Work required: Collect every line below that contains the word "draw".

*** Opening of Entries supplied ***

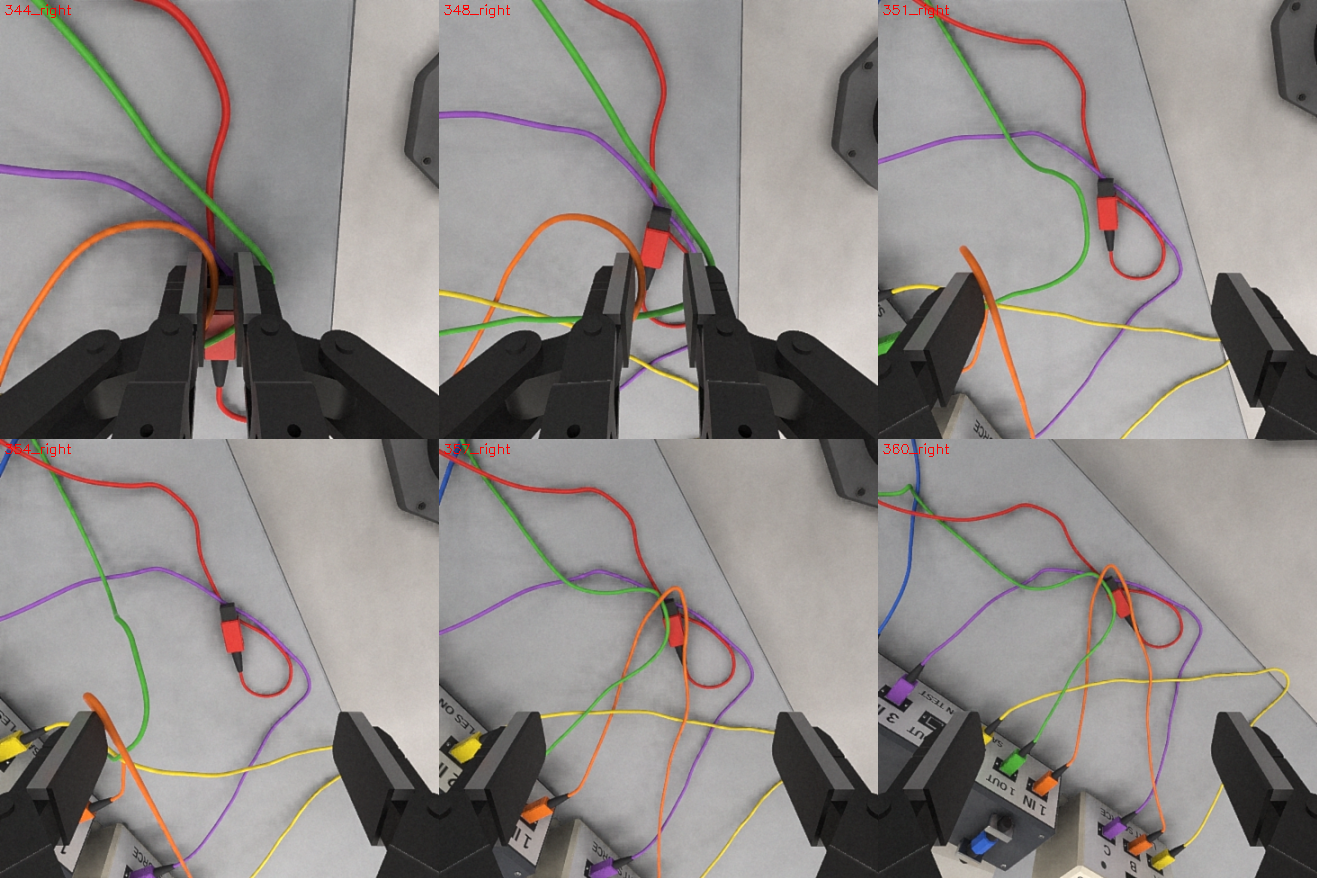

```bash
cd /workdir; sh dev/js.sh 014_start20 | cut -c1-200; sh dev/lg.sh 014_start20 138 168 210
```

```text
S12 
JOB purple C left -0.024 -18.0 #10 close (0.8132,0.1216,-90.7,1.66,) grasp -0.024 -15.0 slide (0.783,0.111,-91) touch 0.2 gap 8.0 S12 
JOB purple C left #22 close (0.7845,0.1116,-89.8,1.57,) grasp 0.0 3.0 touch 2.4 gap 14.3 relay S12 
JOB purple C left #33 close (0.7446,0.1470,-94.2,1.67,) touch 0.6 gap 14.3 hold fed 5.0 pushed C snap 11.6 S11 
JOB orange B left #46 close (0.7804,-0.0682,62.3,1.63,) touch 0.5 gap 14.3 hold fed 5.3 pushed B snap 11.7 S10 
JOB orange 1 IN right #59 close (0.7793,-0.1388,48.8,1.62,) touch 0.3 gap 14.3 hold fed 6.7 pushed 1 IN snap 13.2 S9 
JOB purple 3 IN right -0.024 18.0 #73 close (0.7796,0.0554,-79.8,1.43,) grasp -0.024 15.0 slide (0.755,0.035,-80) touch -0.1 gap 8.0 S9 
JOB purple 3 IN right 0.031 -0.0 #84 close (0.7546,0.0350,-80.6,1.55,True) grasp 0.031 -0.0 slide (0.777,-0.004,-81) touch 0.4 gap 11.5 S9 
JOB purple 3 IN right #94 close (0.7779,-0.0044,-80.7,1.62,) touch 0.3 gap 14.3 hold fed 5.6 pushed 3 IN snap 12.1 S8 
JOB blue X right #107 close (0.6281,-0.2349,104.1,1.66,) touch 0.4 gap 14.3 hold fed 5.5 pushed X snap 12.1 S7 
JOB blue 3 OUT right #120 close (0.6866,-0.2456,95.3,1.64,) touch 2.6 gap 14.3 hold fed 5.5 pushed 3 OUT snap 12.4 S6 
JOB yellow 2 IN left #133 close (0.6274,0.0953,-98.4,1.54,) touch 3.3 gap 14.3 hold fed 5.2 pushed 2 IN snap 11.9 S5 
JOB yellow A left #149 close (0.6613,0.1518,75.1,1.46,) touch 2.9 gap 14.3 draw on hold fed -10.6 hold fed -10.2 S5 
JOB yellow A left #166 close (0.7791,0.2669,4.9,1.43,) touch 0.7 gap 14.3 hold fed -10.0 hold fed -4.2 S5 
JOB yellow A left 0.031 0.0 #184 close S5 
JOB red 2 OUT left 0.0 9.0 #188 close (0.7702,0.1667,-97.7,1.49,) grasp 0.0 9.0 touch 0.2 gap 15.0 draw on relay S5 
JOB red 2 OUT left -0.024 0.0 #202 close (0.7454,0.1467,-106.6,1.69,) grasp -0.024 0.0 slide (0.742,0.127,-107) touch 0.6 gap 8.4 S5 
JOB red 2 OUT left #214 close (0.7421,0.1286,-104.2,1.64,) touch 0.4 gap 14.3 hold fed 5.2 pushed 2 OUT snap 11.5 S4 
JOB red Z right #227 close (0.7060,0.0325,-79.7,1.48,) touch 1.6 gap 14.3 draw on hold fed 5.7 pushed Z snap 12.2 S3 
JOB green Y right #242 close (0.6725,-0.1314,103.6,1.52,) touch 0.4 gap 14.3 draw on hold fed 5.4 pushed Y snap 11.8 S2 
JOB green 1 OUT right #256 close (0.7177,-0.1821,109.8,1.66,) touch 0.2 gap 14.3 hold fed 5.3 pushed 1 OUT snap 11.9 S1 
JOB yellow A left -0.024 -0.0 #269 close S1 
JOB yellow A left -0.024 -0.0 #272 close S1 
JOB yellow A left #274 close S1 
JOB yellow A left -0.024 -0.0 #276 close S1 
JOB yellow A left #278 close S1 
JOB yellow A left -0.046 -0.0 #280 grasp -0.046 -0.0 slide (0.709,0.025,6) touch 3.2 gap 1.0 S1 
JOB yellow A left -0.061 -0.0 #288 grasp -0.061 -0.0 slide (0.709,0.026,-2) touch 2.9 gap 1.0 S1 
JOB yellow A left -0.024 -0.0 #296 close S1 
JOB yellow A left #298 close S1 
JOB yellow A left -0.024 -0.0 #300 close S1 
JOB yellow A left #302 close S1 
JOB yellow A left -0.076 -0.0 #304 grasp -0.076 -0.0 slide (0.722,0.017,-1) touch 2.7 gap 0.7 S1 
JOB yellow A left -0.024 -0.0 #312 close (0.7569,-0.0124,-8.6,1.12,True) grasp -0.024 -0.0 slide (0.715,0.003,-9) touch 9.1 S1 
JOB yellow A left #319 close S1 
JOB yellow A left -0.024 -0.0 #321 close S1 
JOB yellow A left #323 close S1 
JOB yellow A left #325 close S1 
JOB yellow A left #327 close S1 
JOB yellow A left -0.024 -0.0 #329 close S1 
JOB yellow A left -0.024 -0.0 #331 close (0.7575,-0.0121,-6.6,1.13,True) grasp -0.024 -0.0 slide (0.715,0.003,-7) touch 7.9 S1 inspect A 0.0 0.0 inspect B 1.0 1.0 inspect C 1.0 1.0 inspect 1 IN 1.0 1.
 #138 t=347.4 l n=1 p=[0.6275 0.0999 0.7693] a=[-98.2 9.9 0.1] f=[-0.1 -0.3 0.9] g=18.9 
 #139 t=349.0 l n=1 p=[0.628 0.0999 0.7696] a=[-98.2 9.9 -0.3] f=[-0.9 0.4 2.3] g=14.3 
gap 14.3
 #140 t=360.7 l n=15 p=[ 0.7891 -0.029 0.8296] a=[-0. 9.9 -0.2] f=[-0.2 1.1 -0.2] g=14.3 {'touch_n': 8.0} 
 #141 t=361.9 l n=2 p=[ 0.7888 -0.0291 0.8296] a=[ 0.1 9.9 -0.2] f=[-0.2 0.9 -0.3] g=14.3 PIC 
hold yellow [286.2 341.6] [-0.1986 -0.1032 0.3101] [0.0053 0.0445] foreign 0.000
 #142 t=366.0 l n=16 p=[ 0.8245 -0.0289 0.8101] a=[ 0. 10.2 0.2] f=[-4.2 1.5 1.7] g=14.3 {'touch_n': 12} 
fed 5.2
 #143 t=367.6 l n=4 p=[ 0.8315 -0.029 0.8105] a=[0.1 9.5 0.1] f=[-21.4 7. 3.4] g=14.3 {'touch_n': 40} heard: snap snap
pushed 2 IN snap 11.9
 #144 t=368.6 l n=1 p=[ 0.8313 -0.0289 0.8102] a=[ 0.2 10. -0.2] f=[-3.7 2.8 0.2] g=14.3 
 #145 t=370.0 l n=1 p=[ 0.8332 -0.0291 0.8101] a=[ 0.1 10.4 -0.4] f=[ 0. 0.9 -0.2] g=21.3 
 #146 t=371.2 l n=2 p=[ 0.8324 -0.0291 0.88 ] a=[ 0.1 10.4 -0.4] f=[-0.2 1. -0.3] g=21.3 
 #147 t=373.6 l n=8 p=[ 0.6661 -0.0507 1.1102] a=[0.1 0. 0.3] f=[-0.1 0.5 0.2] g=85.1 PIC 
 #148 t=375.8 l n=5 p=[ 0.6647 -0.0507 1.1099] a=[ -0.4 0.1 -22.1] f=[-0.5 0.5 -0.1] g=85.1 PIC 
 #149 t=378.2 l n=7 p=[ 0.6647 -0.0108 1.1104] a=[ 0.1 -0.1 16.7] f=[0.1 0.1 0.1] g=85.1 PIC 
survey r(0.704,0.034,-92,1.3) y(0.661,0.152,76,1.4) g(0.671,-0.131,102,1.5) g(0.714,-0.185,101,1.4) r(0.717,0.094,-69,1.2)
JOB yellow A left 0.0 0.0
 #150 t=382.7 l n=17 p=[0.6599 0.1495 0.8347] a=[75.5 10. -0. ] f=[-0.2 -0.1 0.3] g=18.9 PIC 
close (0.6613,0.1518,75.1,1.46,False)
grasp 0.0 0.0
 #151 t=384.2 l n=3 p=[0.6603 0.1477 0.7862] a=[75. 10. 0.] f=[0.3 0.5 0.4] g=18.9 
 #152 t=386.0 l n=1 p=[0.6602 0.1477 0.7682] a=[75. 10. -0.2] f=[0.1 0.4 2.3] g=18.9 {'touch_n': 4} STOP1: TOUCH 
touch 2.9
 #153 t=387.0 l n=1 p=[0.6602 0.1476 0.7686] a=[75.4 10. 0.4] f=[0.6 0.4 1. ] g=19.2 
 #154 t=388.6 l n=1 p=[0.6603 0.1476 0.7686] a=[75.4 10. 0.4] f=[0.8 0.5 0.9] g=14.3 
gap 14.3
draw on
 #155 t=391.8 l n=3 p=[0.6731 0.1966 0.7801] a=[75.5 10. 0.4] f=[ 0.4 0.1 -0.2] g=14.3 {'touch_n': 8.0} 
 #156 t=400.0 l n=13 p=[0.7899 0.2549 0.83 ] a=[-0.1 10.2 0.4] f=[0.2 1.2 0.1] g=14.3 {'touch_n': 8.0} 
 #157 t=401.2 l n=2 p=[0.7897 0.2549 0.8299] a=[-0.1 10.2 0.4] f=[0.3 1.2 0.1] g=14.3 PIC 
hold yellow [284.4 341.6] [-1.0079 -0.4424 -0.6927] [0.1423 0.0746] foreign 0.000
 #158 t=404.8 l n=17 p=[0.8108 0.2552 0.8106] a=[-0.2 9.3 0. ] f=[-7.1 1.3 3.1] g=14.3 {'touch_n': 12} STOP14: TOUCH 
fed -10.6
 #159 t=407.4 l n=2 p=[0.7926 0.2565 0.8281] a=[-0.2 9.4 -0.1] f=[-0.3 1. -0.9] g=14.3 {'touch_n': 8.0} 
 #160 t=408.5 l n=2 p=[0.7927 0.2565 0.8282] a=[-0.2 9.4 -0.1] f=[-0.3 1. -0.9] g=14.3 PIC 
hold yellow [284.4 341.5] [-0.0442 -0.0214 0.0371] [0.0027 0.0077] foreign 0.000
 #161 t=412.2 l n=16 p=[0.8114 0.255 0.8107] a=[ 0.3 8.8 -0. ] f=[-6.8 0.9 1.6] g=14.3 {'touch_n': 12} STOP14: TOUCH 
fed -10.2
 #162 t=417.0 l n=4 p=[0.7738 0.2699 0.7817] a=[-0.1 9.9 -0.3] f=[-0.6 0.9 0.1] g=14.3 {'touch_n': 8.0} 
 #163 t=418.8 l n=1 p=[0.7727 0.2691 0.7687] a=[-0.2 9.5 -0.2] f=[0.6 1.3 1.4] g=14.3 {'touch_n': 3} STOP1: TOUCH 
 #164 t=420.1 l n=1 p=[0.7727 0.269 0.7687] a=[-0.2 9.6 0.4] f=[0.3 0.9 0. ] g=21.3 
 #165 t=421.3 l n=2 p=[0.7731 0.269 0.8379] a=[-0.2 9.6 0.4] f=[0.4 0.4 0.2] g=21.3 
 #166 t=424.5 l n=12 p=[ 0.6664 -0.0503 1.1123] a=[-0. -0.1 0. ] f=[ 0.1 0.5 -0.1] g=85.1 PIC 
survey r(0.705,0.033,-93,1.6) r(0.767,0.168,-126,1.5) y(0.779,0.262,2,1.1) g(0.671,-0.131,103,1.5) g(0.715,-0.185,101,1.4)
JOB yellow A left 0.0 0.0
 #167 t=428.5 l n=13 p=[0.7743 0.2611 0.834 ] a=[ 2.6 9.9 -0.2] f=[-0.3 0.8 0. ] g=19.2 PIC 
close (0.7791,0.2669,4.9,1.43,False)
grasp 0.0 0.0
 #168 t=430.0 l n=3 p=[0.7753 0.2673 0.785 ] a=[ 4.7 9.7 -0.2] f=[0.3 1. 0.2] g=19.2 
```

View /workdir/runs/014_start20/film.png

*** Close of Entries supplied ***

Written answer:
JOB yellow A left #149 close (0.6613,0.1518,75.1,1.46,) touch 2.9 gap 14.3 draw on hold fed -10.6 hold fed -10.2 S5 
JOB red 2 OUT left 0.0 9.0 #188 close (0.7702,0.1667,-97.7,1.49,) grasp 0.0 9.0 touch 0.2 gap 15.0 draw on relay S5 
JOB red Z right #227 close (0.7060,0.0325,-79.7,1.48,) touch 1.6 gap 14.3 draw on hold fed 5.7 pushed Z snap 12.2 S3 
JOB green Y right #242 close (0.6725,-0.1314,103.6,1.52,) touch 0.4 gap 14.3 draw on hold fed 5.4 pushed Y snap 11.8 S2 
draw on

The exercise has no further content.